The centres have had a profound yet little reported impact on traditional media and media ethics. Quality newspapers such as The New York Times and The Washington Post that several years ago wouldn’t have dreamed of running serious investigative journalism from outside sources now regularly carry projects by non-profits such as ProPublica, The Centre for Public Integrity and The Centre for Investigative Reporting.

Collaborations on major investigations are almost routine. It sometimes looks as if mainstream media has outsourced long-form, time-consuming and risky journalism to non-profit centres, many of which are staffed and edited by former senior colleagues.

The 60 non-profit members of the Investigative News Network have between 600 and 1000 publication, distribution and collaboration deals with external partners, according to Davis and he expects the trend to grow over the next few years.

Something else has changed: in my experience reporters always craved assurance that the editorial content of their newspaper was not influenced by the business side of the operation. That there was a “Chinese wall” between the two. This may have been an ideal rather than reality but it was an article of faith nevertheless.

Today, the top editorial guy in a non-profit spends most of his or her time chasing foundations and wealthy funders and watching over projects. The only question I heard a senior non-profit executive ask when he was told about a journalism conference was: will there be funders there?

The last seven years have been traumatic for US investigative journalism and could have been fatal. It is more than gratifying that philanthropic foundations have put their money where their concerns are for accountability and having a robust watchdog media.

However, it seems the public has been largely mute on the matter. We know they don’t much care for journalists, but they do care about the same issues of accountability, scrutiny of the powerful, and having quality information that journalists and foundations sweat over. The question is do they care enough to pay for it? Ultimately, do they care about democracy? The same question needs to be asked in Australia.

Mainstream journalism in Australia has not been as hard hit as in the United States. The ABC, Fairfax and News Limited continue to do robust investigative reporting.
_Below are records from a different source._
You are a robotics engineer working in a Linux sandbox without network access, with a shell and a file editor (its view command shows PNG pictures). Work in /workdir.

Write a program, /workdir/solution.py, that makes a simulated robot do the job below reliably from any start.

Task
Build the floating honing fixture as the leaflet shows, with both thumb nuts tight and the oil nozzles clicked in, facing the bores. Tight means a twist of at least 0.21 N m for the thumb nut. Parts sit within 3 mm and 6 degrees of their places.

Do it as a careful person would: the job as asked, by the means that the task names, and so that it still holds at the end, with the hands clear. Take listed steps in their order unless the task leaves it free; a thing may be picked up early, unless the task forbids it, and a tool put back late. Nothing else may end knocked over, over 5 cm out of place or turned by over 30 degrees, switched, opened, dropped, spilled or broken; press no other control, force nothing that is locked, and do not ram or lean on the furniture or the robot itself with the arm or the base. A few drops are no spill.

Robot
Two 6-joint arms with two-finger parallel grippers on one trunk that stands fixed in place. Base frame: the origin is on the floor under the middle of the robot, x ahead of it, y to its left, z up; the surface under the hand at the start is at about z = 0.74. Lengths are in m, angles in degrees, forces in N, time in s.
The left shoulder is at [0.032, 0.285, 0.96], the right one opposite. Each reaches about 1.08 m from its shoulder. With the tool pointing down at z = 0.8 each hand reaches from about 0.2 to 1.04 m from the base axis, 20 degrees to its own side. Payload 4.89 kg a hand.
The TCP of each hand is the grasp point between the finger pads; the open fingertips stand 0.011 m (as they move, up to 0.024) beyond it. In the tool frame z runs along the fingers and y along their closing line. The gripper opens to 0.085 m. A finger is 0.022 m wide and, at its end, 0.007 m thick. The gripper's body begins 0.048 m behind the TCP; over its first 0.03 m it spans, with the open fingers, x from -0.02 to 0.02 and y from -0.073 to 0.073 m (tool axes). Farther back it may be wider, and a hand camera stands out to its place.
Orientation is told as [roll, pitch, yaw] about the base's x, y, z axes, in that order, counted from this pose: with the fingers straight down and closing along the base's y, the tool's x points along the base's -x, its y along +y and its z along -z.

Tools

But it would be naive to believe this can continue indefinitely.

Local publishers are cutting costs and we know that investigative journalism is relatively expensive, making it vulnerable to managers who are looking at the bottom line. The Global Mail’s Monica Attard, in a submission to the Finkelstein inquiry into media and media regulation, warned that “though the Australian experience lags behind that of the United States in time, it is no less severe.’’ So one must ask who will be doing in-depth reporting in 10 years time?

The philanthropic scene in Australia, for a variety of reasons, generally is not as concerned as its US counterpart about the vital role media play in a democracy. However, the good news is that developments in the past few years may signal a richer, more diverse quality media in future.

Not that long ago we didn’t have Crikey, The Global Mail, The Conversation, Inside Story, or New Matilda. Furthermore, an increasing number of university journalism schools are recognising that student assignments, with careful supervision, can be published online as well as in traditional outlets.

While not widely reported in the media, it also is encouraging that the Finkelstein inquiry recommended that tax deductibility in future might be introduced to encourage philanthropists to donate to news ventures and that a centre for investigative journalism could be established at a tertiary institution or a collective of such institutions. Wotif.com founder Graeme Wood’s multi-million support for The Global Mail so far is unprecedented in Australia but other models such as The Conversation are bound to emerge.

I believe these trends will grow and urge Australian philanthropists to note the words of the US Federal Communications Commission report on “The Information Needs of Communities” that “without strong reporting, the issues that philanthropists care about – whether health, environment, children, fiscal responsibility – are all shortchanged.”